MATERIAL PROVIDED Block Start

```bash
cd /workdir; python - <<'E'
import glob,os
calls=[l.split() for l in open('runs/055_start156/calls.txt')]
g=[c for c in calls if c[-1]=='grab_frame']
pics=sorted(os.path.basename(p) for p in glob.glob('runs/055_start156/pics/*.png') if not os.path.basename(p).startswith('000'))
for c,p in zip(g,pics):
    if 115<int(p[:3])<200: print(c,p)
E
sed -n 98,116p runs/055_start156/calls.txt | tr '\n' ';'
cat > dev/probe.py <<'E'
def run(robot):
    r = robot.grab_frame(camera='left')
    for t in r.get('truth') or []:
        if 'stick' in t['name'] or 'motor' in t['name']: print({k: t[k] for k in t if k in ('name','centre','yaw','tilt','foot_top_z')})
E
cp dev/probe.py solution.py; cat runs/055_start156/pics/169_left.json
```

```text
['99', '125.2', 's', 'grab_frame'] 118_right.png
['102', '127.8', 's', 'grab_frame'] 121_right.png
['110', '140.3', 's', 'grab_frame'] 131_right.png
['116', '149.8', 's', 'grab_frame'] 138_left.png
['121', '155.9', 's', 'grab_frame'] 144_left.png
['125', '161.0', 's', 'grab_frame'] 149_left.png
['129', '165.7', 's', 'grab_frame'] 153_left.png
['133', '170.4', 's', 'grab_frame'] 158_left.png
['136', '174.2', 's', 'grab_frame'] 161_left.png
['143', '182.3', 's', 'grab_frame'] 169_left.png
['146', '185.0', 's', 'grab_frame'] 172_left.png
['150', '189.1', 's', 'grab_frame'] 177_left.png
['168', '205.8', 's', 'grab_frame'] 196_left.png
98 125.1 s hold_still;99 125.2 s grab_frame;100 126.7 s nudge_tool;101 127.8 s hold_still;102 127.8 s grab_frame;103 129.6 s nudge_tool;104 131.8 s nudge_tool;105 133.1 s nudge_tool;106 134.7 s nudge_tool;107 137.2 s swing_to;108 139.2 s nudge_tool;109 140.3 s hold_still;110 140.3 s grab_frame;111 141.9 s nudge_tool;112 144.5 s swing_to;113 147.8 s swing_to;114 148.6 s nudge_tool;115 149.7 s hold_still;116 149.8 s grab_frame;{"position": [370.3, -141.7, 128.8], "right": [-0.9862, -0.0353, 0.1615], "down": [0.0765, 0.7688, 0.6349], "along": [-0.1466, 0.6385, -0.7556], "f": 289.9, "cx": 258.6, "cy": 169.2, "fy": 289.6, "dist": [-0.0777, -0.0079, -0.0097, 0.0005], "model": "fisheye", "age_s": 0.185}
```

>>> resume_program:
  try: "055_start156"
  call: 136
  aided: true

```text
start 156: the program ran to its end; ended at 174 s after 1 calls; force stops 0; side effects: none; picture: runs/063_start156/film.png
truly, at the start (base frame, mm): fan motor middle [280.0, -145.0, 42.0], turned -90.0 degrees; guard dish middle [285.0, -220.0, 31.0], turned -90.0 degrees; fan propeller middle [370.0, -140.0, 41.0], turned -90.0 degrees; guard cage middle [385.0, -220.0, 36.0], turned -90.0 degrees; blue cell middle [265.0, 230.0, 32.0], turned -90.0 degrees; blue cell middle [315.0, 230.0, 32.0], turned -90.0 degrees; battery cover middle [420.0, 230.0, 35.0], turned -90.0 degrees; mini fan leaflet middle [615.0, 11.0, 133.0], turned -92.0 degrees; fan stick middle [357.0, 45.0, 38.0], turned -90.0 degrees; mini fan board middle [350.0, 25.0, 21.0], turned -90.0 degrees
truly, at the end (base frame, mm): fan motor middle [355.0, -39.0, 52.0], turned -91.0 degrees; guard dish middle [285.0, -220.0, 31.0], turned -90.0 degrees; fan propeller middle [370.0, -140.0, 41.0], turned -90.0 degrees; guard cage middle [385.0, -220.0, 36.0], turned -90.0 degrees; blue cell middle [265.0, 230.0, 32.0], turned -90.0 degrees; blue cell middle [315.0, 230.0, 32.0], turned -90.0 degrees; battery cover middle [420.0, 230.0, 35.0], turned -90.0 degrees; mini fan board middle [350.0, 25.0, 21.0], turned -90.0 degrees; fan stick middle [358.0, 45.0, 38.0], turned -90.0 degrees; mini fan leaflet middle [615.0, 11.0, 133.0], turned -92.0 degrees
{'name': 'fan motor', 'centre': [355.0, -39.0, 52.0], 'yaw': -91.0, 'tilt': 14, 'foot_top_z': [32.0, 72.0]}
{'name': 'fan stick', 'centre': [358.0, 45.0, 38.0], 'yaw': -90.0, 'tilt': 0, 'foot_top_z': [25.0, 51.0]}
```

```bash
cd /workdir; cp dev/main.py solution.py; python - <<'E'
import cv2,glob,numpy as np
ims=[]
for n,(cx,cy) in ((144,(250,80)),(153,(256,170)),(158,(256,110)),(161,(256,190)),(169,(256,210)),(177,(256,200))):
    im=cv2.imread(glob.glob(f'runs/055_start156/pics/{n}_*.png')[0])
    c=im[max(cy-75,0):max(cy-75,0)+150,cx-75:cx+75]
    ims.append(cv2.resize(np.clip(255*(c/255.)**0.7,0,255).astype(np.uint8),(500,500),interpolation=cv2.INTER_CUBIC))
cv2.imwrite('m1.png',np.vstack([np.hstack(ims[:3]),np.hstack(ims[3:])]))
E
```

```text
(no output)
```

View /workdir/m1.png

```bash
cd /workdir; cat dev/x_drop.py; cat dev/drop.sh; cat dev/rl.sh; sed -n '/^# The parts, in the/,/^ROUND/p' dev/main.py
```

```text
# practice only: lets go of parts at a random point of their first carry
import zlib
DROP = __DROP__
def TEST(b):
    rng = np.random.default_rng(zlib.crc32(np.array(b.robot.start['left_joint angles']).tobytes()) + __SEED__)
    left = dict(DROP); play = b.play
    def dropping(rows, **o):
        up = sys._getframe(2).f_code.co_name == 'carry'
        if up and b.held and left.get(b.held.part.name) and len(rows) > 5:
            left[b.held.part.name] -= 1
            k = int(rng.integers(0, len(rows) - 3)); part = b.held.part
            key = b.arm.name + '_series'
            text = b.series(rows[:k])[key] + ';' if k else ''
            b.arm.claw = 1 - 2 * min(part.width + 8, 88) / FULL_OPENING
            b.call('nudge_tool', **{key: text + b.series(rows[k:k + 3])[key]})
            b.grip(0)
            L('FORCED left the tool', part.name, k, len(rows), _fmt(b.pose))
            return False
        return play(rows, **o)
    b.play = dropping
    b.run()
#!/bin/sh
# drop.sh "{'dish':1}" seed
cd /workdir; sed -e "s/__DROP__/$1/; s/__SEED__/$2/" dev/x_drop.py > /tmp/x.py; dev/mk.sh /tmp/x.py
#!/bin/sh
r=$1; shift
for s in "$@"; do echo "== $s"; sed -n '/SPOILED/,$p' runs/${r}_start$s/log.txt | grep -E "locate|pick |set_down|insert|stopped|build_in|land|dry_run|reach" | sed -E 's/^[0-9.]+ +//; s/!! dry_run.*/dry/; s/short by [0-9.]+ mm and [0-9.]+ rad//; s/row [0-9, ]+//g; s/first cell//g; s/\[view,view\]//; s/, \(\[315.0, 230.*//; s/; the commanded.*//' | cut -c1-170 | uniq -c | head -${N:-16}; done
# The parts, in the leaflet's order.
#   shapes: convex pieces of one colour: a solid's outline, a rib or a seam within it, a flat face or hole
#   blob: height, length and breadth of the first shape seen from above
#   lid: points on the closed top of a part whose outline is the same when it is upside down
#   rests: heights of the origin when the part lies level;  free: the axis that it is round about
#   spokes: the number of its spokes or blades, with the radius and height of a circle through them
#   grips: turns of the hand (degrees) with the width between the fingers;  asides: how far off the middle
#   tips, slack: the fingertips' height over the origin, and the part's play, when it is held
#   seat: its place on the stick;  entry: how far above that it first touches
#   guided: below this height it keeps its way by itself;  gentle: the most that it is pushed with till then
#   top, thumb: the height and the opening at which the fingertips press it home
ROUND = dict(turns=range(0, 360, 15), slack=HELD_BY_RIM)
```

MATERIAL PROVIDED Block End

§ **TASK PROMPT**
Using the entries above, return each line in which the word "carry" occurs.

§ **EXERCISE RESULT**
# practice only: lets go of parts at a random point of their first carry
        up = sys._getframe(2).f_code.co_name == 'carry'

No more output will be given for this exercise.